Hi all,
this is maybe a trivial question, but I just can’t figure out where i’m going wrong…
I have data that has a 3-level hierarchy: 2 groups of subjects -> ~ 40 subjects each -> 50 sessions per subject (with 20 trials per session). For simplicity let’s say that for each session I then fit 1 parameter. There is no structure across sessions, i.e. i’m ignoring that there may be systematic effects how all participants might perform better in session 50 than in session 1. My measure of interest is how variable subjects are between sessions and whether this differs between the groups.
Based on help here on the forum before (Parameters during warmup far outside prior range), I have tried modelling the data in two ways: either taking into account the 3-level hierarchy or ignoring it. If I ignore it, I instead do: 2 groups of subjects -> 40*50 sessions. From the output of the two-level model, I then (in Matlab) again compute the parameter for each subject by averaging across the sessions.
Surprisingly, when I simulate data from the 3-level hierarchy, I find that the recovered parameters from the 2-level model correlate better with the true parameters than from the 3-level model (for the group level to some extend, but very strongly for the subject and session level). I wonder whether this might be because there is not that much data on each level (i.e. only 20 trials per session etc.). In any case, these simulation results make me think that I should also analyse my real data with the 2-level model. (right?)

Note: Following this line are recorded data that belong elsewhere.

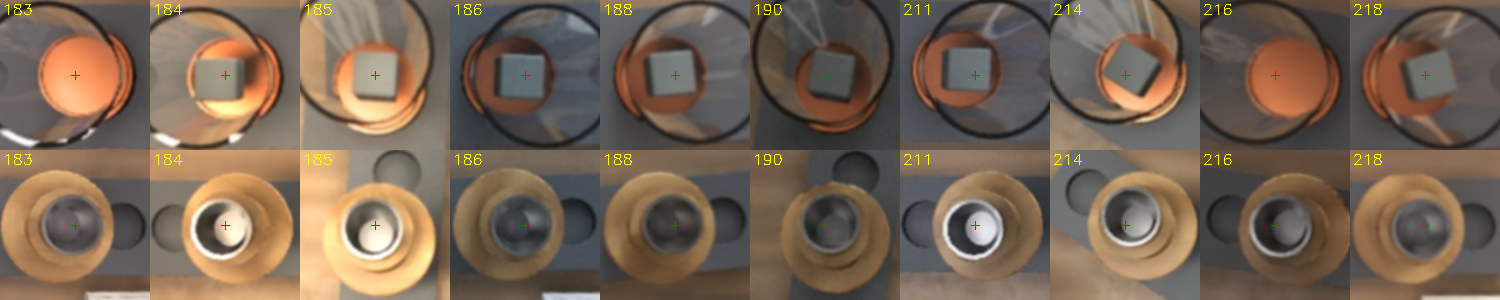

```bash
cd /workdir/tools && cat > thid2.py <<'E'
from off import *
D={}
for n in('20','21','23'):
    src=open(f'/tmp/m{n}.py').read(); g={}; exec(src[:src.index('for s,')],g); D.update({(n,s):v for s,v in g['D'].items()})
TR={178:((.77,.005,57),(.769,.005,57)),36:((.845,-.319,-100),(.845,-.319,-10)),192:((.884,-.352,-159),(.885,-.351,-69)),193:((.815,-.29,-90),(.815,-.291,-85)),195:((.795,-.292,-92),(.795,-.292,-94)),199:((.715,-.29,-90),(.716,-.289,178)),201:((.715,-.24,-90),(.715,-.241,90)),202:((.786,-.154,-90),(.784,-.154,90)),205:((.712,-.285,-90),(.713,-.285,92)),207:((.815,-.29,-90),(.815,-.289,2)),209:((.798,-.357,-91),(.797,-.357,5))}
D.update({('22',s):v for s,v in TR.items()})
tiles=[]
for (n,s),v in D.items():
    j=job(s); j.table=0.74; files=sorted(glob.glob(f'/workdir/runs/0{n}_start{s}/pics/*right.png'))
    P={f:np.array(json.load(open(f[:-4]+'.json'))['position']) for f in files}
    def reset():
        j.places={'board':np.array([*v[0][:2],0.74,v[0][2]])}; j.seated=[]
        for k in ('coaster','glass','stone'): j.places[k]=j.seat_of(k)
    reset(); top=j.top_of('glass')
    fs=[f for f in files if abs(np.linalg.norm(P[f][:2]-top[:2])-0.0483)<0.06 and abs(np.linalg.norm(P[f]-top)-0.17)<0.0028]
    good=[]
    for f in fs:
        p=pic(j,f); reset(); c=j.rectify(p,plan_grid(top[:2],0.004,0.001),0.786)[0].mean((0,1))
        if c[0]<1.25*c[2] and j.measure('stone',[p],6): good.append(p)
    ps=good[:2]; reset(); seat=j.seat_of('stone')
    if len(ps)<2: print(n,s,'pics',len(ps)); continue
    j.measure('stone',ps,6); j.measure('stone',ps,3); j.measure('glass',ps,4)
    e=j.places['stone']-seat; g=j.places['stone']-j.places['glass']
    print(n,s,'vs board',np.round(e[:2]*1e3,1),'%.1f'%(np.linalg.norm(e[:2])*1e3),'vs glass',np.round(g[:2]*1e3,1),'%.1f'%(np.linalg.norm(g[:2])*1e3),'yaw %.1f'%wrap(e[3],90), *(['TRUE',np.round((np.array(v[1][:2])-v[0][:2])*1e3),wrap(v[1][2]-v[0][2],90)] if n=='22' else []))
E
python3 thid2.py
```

Now the confusion I have: I want to compute whether a) the two groups are different in their mean of the parameter and b) whether they differ in how variable the parameter is across sessions (so, the mean of the parameter standard deviation for each subject across sessions).
For b), it seemed straight-forward to compute for each subject the standard deviation across sessions and then the group level mean. When I make a histogram of the 1000 samples (from Stan) for this, the results are about the same as when I do a t-test on the data from the subjects after averaging over the 1000 samples. - so that’s reassuring.
However, for a), I thought the analysis should work the same way. But it does not: when I plot histograms of the means of the two groups (either computed as for the standard deviation above, or directly based on the samples of the group-level parameters that I get from Stan) [see top plot below] it looks very different than if I plot histograms of the single-subject parameters for the two groups [bottom plot]. (And the only stats I can do on this is a t-test because I have averaged out the samples – so that doesn’t seem good either). When I compute the means (either across samples [top] or across subjects [bottom]), they are the same.
So which figure now tells me whether my two groups are different? I assumed it would be the top figure and just did the bottom one as a sanity check, but now I’m not sure anymore.